I have the following question:
Let $Z$ be a random variable whose density function is:
$$ f(t) = \begin{cases} \frac{1}{t^2} & \text{if } t \ge 1 \\ 0 & \text{if } t < 1 \end{cases}$$ What is the density function of the random variable $\ln(Z)$?

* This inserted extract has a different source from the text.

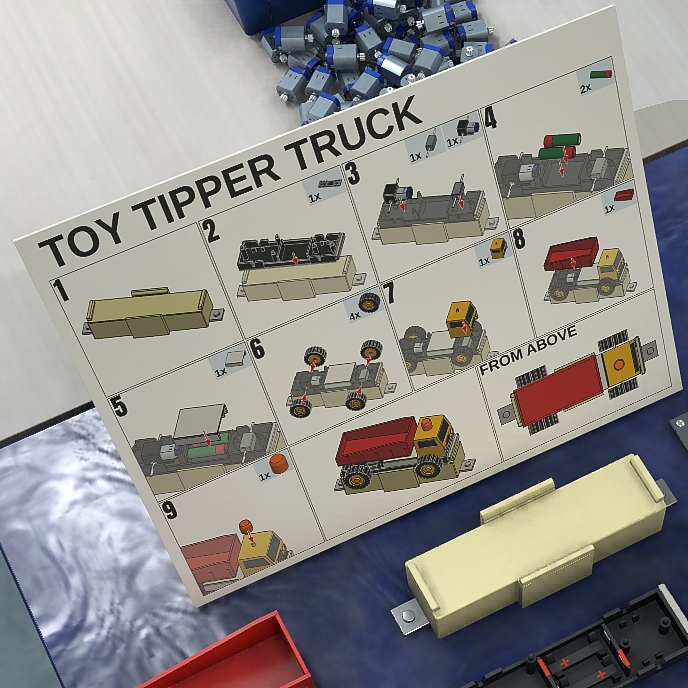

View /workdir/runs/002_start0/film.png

The solution is as follows:
Let $Y = \ln(Z)$, then we can write $Z = e^X = g(X)$ with $g(x) = e^x$. Now we have the density function of Z:
$$h(x) = f(g(x))\frac{dg}{dx}(x) = \begin{cases}e^{-x} & \text{if } x \ge 0 \\ 0 & \text{if not}\end{cases}$$
So my question here is, why do we let this random variable $Y$ be $\ln(Z)$? It looks like we are doing something weird from the CDF to the PDF, but I am confused of what is going on here. Also, are we taking the derivative of the original density function? It looks like we have because of the $-x$ in the power of $e$.
When $g(x)\ge1$: $$f(g(x))=\frac{1}{(g(x))^2}=\frac{1}{(e^x)^2}=e^{-2x}$$And: $$\frac{\mathrm{d}g}{\mathrm{d}x}=e^x$$So: $$h(x)=e^{-2x}\cdot e^x=e^{-x}$$Whenever $g(x)\ge1$, i.e. whenever $e^x\ge1,\,x\ge0$. When $g(x)<1,\,x<0$, $f(g(x))=0$.